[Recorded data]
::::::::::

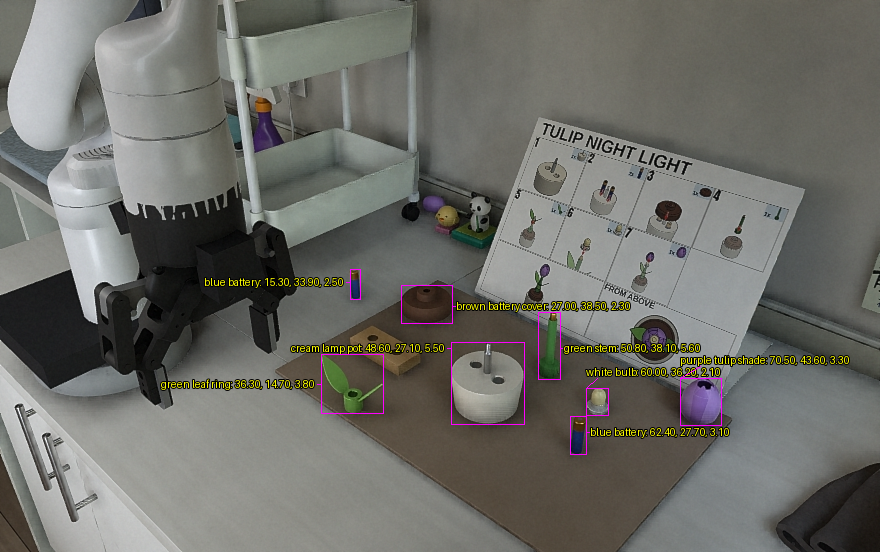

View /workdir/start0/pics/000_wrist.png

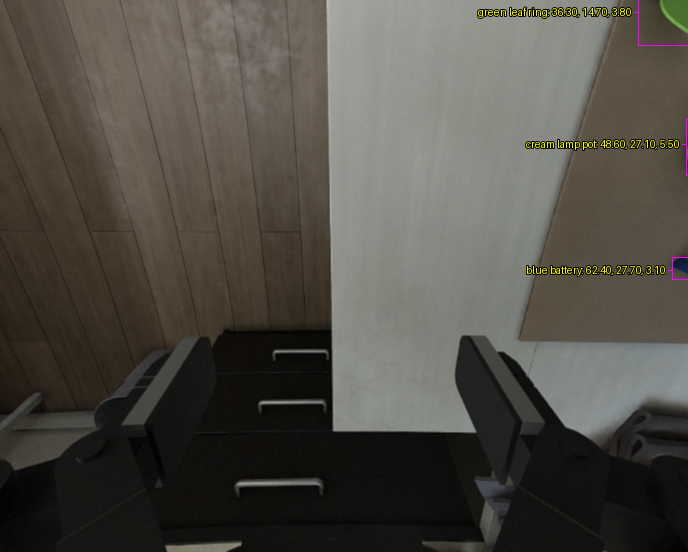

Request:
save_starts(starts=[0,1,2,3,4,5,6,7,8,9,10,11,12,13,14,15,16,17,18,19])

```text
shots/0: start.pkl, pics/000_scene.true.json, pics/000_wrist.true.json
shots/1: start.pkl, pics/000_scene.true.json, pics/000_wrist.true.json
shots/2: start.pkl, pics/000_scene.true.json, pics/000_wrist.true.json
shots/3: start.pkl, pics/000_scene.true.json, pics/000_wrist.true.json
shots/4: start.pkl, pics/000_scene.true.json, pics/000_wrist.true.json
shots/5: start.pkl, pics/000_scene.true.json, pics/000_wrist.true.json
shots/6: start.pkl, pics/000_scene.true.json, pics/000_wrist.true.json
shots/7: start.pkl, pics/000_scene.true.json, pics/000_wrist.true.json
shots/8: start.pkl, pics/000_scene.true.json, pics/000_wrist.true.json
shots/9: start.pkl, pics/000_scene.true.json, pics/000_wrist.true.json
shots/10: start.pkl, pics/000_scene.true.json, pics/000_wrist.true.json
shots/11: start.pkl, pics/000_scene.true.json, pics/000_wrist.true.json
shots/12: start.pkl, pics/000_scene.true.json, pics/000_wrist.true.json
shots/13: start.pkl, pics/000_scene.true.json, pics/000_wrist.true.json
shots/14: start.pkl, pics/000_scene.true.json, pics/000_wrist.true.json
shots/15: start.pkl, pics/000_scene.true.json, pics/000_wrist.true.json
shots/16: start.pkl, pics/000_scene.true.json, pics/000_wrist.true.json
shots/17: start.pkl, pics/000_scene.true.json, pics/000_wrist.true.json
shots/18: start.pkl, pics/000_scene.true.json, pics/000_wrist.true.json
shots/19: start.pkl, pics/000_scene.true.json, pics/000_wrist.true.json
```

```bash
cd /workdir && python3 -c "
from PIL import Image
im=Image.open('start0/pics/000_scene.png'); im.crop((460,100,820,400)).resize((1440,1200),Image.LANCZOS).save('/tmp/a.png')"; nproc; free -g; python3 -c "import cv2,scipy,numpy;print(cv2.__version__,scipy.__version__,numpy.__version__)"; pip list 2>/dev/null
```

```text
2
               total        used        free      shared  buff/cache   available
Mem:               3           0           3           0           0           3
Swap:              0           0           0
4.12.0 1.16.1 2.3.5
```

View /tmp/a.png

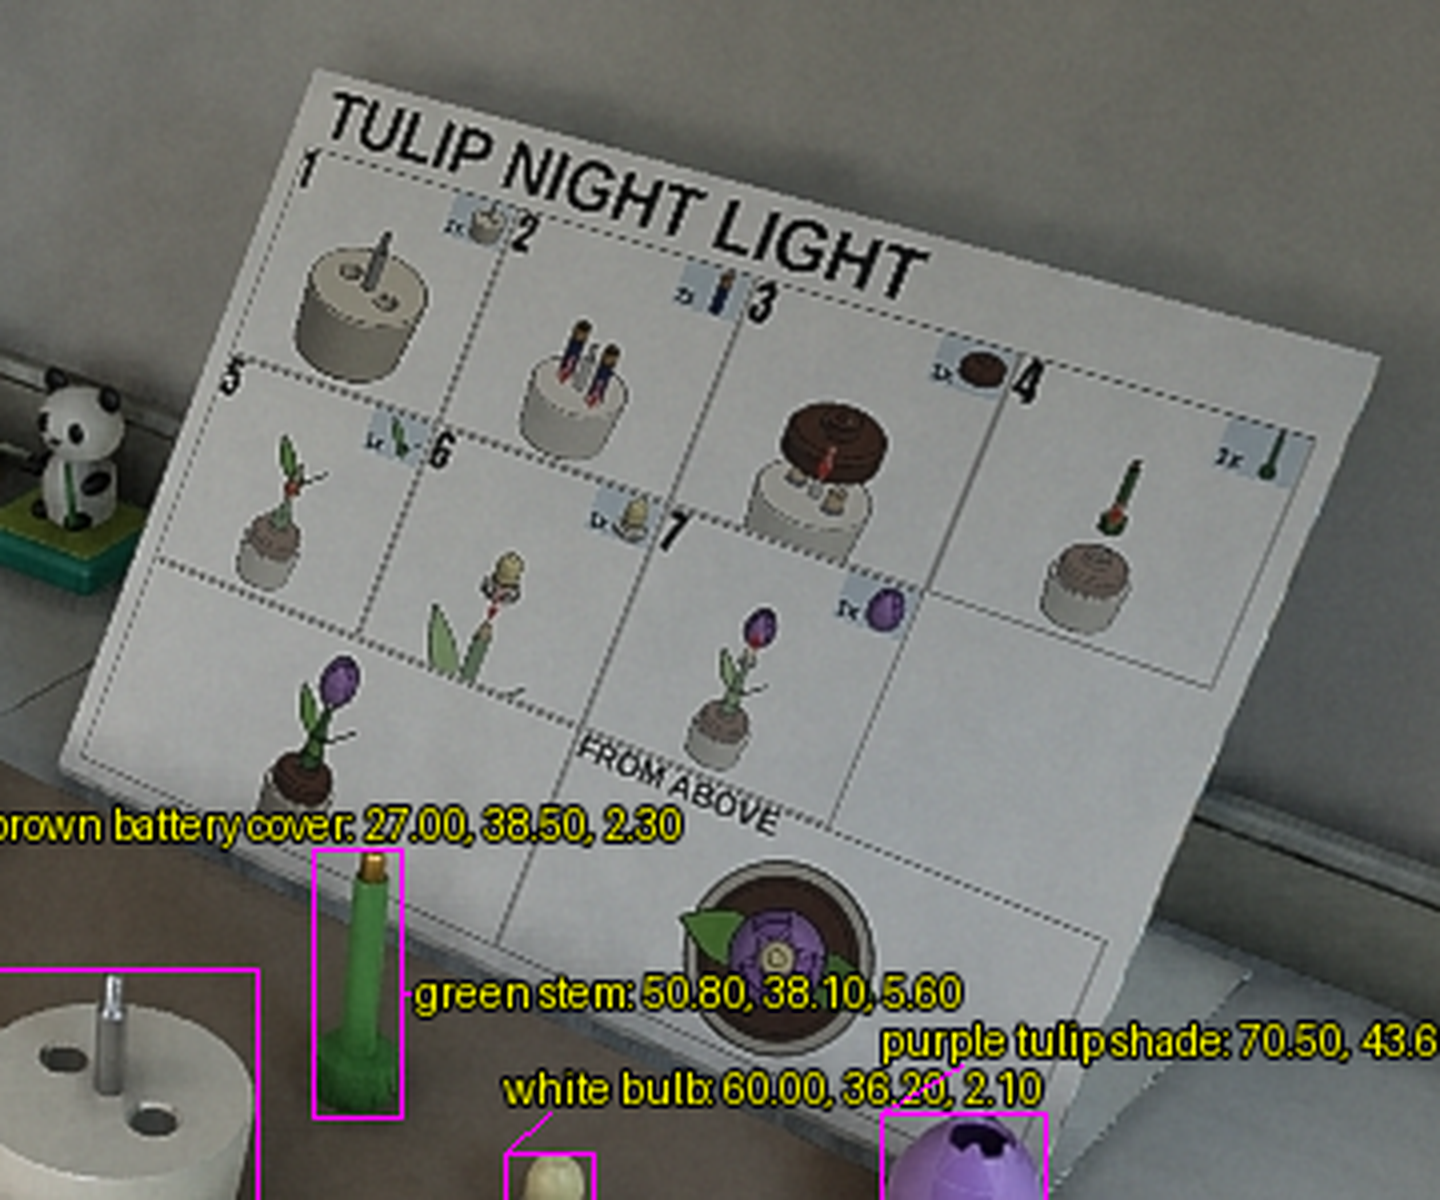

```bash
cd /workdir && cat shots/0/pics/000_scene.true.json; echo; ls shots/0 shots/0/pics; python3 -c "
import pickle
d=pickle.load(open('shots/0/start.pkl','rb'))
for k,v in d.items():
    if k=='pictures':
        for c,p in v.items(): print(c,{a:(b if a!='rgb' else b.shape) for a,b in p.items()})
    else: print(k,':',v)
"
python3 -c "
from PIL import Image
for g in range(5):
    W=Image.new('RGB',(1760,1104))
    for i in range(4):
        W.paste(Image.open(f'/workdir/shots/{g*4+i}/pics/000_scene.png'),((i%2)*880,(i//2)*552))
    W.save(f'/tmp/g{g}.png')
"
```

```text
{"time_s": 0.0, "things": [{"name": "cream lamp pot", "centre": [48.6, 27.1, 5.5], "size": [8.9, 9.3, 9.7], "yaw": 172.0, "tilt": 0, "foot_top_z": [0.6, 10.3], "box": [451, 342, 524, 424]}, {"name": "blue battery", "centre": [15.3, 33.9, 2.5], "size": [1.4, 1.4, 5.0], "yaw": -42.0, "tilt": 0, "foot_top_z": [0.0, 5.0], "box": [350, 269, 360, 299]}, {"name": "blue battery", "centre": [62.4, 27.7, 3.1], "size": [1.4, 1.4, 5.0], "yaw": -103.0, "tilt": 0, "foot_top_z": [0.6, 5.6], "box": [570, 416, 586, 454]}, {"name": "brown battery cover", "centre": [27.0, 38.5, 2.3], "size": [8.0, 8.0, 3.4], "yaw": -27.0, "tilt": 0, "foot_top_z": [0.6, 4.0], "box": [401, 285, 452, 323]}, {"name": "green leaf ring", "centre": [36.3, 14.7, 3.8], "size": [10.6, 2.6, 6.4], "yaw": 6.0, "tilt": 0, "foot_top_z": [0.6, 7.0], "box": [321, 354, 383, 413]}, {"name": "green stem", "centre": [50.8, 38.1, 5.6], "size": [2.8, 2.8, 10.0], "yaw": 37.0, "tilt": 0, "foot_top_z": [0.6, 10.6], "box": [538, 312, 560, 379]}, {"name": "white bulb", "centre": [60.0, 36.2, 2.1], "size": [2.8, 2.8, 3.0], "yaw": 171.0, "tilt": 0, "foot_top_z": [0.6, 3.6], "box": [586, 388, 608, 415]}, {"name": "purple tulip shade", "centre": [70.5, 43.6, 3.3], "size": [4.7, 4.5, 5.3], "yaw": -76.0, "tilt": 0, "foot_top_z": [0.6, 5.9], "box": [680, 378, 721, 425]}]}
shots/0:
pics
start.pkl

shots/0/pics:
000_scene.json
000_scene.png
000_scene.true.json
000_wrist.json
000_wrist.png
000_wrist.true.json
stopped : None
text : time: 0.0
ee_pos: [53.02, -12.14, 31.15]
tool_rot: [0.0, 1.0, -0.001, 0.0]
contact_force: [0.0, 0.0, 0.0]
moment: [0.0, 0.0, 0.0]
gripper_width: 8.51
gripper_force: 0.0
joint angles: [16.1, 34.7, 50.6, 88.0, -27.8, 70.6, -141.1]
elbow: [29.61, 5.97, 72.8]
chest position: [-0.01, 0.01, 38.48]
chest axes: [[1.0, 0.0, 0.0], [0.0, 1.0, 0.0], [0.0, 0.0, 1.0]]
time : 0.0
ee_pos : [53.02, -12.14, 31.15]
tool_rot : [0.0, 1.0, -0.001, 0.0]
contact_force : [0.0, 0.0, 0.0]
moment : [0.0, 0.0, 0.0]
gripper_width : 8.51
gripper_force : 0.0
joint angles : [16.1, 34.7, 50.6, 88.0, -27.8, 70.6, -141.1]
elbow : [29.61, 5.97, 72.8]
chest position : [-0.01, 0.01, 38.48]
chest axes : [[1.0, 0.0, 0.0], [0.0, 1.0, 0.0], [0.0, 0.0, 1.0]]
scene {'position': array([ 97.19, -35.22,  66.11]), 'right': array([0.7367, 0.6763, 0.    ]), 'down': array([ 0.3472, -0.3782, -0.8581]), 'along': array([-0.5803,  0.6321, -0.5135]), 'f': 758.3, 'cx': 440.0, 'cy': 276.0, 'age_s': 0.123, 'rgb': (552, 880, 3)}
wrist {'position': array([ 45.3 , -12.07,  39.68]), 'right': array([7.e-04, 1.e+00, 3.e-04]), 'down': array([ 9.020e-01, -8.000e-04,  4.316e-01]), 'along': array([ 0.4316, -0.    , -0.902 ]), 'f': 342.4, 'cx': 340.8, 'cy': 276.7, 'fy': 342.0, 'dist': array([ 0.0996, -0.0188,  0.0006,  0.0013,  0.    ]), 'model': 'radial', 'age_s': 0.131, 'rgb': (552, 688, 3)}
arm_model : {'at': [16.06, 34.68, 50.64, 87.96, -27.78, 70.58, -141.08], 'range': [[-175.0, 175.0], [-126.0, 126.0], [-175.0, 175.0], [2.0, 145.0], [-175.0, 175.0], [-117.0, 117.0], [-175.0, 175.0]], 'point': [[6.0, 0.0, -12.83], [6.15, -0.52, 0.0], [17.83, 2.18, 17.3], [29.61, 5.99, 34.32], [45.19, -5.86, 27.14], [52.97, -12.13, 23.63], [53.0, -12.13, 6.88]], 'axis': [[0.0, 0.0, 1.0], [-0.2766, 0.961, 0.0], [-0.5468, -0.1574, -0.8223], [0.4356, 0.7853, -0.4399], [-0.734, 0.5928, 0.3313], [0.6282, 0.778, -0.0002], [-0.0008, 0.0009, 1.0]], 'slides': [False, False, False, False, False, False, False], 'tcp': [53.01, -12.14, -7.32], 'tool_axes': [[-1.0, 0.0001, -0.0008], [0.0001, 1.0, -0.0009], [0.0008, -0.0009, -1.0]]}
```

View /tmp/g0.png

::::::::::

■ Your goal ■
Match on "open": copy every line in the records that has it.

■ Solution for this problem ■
im=Image.open('start0/pics/000_scene.png'); im.crop((460,100,820,400)).resize((1440,1200),Image.LANCZOS).save('/tmp/a.png')"; nproc; free -g; python3 -c "import cv2,scipy,numpy;print(cv2.__version__,scipy.__version__,numpy.__version__)"; pip list 2>/dev/null
d=pickle.load(open('shots/0/start.pkl','rb'))
        W.paste(Image.open(f'/workdir/shots/{g*4+i}/pics/000_scene.png'),((i%2)*880,(i//2)*552))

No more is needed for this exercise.